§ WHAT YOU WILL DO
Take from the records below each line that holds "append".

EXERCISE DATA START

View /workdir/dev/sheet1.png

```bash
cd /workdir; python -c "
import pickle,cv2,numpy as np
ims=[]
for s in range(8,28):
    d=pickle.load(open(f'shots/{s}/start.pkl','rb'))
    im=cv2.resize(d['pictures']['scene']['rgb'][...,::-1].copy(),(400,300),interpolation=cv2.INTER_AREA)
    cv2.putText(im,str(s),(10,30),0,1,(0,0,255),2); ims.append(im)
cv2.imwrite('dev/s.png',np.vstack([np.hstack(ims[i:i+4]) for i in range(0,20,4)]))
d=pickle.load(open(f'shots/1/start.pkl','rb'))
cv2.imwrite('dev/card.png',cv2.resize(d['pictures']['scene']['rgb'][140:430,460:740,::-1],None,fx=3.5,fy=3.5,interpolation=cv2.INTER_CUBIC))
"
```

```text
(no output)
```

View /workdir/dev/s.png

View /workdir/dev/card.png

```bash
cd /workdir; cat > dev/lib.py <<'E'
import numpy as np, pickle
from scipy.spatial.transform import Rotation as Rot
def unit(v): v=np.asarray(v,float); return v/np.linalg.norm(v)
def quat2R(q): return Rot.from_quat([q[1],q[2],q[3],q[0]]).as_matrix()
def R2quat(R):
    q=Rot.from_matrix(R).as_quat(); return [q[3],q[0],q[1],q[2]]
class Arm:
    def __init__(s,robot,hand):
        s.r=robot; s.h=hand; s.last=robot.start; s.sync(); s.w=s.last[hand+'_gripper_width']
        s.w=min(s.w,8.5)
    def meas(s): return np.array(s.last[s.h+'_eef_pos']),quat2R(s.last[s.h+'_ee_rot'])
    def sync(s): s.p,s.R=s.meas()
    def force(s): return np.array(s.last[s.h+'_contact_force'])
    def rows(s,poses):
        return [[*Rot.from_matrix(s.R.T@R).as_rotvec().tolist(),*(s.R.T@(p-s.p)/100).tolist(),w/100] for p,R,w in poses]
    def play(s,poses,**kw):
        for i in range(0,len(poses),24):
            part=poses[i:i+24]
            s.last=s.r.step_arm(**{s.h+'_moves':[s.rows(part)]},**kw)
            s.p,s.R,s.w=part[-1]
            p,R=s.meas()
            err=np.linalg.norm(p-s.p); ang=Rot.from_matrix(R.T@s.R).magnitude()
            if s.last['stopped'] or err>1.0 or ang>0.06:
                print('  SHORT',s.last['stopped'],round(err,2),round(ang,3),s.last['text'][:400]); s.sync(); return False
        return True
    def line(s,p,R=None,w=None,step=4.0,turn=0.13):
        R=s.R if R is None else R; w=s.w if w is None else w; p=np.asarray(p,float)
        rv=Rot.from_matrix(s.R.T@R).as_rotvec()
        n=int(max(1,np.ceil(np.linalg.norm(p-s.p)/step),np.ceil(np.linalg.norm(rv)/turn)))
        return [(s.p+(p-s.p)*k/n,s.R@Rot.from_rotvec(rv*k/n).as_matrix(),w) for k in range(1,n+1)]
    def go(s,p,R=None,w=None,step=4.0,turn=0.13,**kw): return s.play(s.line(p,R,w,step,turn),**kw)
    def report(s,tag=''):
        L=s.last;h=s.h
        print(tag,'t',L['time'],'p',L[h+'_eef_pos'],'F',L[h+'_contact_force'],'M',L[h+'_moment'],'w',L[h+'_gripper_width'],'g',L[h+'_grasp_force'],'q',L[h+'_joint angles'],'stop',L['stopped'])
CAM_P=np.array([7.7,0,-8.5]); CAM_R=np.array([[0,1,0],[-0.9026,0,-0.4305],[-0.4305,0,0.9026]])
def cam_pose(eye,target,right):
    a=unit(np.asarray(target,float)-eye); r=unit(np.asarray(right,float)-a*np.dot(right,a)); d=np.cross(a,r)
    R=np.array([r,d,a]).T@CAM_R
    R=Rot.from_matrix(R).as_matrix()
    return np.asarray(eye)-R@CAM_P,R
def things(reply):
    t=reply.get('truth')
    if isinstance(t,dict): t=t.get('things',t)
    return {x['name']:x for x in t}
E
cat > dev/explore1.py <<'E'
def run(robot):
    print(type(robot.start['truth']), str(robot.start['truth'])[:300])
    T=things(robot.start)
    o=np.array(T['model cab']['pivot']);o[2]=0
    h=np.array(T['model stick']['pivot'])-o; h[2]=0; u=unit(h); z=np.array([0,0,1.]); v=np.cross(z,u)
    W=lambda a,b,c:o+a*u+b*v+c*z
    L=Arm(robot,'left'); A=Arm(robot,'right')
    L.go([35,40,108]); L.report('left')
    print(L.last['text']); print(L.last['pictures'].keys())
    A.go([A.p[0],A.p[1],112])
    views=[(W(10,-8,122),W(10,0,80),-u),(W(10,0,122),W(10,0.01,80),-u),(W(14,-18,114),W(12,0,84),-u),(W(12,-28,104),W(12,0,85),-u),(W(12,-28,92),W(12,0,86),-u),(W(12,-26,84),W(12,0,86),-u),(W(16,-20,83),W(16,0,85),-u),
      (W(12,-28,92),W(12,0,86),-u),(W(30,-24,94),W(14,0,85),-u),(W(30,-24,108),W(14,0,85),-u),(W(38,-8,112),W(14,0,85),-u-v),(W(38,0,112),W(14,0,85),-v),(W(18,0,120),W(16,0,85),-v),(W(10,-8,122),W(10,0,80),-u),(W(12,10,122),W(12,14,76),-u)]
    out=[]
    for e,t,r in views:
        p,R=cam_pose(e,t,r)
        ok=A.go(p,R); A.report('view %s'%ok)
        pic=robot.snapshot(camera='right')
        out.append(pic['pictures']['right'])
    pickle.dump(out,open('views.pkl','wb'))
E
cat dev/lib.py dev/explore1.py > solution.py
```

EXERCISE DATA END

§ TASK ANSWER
    cv2.putText(im,str(s),(10,30),0,1,(0,0,255),2); ims.append(im)
        out.append(pic['pictures']['right'])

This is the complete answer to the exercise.